姜颜林动作一顿,最后还是绕到副驾驶座前,俯身钻进了车里。
车门自动关上,阻挡了外面的风雨。
一条干净的手帕递到她面前,带着点木质香。
“擦一擦。”
祁宁说着,将车门落了锁。
姜颜林接过手帕,一点一点擦着脸上的雨水和湿发。
坐在身旁的人已经一言不发地发动了车,朝着未知的目的地驶去,很快就迈入了雨幕里的车水马龙。
车内开了适度的暖气,驱散了姜颜林身上的那点凉意。
她抬眼看了看上方的后视镜,不意外自己现在的狼狈。
而镜中的另一张脸上,同样没有任何情绪。
一路无话。
姜颜林不知道她要把车开去哪,也没有开口问。
分别一年零八个月,她却好像还是能读懂祁宁的那些旁人难以揣测的心绪。
姜颜林知道,现在的祁宁不会听她的任何一句辩解。
事已至此,她也没必要再白费力气。
日本的所有长假都不在这个时期,本该在东京的人现在却出现在这里,本身就已经是谎言不攻自破的铁证。
又还有什么好辩白的呢。
——从祁宁看见她的那一刻起,姜颜林就已经明白这一点。
轿车一路开了半个多小时,从郊区回到闹市,穿过了一条条街道,最后停在了姜颜林并不陌生的商业街上。

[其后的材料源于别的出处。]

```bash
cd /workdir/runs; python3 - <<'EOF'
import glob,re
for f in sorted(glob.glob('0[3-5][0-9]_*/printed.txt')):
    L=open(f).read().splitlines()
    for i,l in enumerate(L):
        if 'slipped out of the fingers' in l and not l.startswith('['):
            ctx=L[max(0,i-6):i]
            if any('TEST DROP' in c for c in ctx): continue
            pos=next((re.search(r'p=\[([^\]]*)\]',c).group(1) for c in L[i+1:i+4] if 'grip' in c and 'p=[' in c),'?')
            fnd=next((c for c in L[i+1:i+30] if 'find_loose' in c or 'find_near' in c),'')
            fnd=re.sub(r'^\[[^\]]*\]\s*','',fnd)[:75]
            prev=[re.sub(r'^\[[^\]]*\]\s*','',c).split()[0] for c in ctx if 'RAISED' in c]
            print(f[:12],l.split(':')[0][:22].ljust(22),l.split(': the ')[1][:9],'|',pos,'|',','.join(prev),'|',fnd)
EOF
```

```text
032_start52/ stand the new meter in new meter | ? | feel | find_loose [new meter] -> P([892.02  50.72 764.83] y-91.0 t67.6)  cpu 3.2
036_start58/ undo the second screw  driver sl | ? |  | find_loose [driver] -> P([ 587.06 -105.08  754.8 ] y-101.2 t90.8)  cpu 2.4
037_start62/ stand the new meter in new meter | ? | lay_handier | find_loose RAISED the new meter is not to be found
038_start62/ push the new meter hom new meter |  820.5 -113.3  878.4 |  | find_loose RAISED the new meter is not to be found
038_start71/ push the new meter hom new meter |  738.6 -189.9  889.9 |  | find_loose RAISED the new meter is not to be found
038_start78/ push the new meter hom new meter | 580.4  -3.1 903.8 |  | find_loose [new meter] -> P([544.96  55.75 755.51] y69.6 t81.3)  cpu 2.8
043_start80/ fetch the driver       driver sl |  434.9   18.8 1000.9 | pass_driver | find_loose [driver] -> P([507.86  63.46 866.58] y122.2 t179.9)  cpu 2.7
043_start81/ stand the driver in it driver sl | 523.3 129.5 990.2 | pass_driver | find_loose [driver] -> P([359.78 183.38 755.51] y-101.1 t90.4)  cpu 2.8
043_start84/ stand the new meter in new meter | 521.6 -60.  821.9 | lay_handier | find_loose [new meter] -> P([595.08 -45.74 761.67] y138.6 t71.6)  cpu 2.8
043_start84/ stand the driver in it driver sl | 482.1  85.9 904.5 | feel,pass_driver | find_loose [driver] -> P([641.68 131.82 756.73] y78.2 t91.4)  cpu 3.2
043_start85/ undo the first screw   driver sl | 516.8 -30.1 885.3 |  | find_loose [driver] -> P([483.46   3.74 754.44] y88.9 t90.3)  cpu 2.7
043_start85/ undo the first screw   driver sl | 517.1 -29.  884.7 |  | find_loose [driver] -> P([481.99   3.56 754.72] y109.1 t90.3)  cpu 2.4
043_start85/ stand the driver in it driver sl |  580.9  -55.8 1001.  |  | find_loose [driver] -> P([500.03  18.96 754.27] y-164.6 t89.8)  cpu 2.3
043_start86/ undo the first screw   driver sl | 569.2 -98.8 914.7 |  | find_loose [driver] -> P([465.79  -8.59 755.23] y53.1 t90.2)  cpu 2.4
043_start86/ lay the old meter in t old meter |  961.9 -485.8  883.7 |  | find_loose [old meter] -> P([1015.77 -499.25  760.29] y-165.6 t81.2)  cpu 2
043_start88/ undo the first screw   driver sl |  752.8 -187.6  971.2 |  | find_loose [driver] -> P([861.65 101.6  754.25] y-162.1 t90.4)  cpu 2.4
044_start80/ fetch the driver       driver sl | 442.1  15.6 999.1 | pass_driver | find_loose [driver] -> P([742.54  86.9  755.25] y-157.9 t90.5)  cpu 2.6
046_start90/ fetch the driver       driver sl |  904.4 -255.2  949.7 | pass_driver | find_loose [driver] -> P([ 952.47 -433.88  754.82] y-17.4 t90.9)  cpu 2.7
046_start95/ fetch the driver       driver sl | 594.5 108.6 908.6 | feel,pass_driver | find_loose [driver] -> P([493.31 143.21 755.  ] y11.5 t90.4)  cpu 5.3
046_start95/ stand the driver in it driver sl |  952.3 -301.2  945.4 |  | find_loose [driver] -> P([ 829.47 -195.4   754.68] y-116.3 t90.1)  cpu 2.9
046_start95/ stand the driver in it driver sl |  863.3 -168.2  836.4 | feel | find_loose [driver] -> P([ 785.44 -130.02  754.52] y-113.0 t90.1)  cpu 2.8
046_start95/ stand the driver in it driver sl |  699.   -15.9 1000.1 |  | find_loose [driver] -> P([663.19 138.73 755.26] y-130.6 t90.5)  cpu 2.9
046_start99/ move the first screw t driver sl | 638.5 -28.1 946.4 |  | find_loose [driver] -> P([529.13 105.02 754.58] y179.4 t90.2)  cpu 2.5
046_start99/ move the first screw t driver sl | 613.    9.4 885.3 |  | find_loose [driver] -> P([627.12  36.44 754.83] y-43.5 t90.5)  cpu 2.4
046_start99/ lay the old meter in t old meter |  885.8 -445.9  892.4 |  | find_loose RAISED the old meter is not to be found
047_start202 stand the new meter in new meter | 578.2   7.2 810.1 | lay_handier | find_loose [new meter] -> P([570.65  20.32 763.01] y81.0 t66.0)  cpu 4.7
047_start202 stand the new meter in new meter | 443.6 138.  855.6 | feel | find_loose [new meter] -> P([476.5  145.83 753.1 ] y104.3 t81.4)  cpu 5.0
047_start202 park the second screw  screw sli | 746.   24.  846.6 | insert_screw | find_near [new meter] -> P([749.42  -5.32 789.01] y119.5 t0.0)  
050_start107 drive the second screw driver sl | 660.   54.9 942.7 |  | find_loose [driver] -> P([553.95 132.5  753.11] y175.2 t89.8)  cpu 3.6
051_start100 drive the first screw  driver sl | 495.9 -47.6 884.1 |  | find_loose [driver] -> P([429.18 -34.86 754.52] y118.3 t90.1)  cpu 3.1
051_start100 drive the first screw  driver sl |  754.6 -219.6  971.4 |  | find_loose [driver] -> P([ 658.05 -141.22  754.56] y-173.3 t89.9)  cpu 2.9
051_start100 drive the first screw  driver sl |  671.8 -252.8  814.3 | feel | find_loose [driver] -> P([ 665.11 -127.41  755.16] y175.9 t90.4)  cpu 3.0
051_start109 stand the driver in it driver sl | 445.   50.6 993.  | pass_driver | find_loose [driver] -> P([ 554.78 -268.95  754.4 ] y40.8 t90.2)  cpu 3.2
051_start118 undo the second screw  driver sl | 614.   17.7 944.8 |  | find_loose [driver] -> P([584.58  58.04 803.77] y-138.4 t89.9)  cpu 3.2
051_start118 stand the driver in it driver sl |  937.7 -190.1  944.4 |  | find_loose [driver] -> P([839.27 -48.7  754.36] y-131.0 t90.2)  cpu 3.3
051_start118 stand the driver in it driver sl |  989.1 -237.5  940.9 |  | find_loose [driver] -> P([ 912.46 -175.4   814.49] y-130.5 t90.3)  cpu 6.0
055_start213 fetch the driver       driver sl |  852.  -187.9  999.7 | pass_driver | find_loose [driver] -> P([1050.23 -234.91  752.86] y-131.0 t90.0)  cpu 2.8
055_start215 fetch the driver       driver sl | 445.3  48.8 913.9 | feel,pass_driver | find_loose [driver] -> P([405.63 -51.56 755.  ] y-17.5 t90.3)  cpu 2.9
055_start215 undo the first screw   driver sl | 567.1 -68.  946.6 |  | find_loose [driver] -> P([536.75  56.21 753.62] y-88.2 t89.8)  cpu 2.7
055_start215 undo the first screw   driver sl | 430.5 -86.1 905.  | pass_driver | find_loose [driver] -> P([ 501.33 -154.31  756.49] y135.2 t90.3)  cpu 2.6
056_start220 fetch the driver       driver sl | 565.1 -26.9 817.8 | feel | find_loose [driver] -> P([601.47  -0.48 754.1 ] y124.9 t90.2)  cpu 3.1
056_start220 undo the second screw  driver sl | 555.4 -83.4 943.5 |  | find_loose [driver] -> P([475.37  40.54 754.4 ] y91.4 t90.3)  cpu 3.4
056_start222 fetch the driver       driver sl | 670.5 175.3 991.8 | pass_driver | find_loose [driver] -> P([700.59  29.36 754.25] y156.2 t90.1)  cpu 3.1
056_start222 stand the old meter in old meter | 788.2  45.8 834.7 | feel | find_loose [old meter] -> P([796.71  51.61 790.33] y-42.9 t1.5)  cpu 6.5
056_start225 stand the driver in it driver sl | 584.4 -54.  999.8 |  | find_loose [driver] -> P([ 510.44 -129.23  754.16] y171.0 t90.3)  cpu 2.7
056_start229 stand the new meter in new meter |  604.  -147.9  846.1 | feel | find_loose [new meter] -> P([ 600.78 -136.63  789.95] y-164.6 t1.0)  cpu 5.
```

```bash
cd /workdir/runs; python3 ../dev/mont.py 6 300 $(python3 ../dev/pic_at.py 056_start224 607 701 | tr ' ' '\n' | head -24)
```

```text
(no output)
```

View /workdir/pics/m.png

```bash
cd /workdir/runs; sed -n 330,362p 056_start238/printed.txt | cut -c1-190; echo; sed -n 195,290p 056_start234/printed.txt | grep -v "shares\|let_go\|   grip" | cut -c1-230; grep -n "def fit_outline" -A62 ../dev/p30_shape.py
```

看着眼前的国际大酒店,姜颜林怔了怔,回头瞥了眼对面的餐厅。
一时间,只觉得啼笑皆非。
酒店门童打着伞到车门前,替她拉开车门。
驾驶座上的人自己下了车,把车钥匙递给泊车员,道了一声谢。
直到一前一后进了酒店的大门,姜颜林才有些迟疑地停了脚步。
却被祁宁一把拉住手腕,径直往电梯走去。
姜颜林的手指动了动,最终还是没有去挣脱开。
——现在的祁宁,已经在忍耐的极限。
电梯的上升很漫长,仅仅十层楼,姜颜林却度秒如年。
直到电梯门“叮”一声打开,拉着她的人迈出脚步,带着她一路走到了长廊里最后一间房的房门前。
刷卡,开门,拉着她进门,再关门,落锁。
行云流水的动作,毫无半点回旋的余地。
这是一间江景房,空间宽敞,门口就是衣架和鞋柜,斜对面是一间浴室,门还开着,隐约能看见浴缸。
祁宁终于松开了她的手,走到窗边的床前,俯身从行李箱里翻出了一个迷你的医药箱。
她连头也没抬,开口道:“坐过来。”
姜颜林缓缓呼出一口气,片刻后,安静地走到了床边。
祁宁就站在那里,不紧不慢地从医药箱拿出了医用棉签和碘伏。
见姜颜林还站着,她便抬头看过来,无声地注视。